CROSS_COMPILE=riscv64-linux-gnu- ARCH=riscv make qemu-riscv64_smode_defconfig
CROSS_COMPILE=riscv64-linux-gnu- ARCH=riscv make -j12 tools u-boot.bin

Usage

To run the kernel directly under OpenSBI in QEMU, run just qemu-raw. To run it under U-Boot, run just qemu-uboot.

To run the kernel on real hardware (presumably through U-Boot), run just uimage and either copy the resulting kernel.uimage to an SD card, or burn the kernel.img to the SD card directly.

You can see the full list of available commands through just -l.

U-Boot Configuration

In order to run the kernel through U-Boot, a uImage is provided.

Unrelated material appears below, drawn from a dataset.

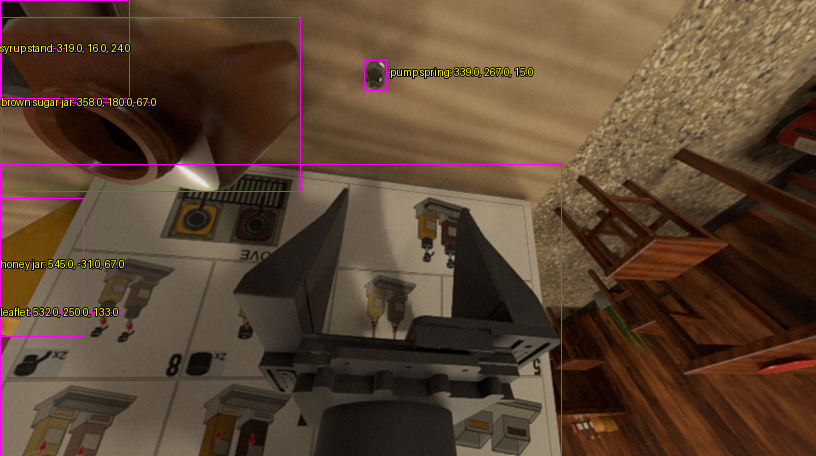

This uImage can be copied onto a USB or an SD card and then loaded and executed by U-Boot.

While these steps will be slightly hardware-specific, these are the steps to load it when using QEMU. This will load the kernel.uimage file from the virtio driver, and then boots it, while providing the address to the FDT. In standard Linux(?) form, this will execute the entrypoint so that the register a0 will contain the hart id, and a1 will contain the FDT address.

  1. fatload virtio 0 0x84000000 kernel.uimage
  2. bootm 0x84000000 - ${fdtcontroladdr}

This can be configured in U-Boot as the default command, by setting CONFIG_BOOTCOMMAND to be these two steps.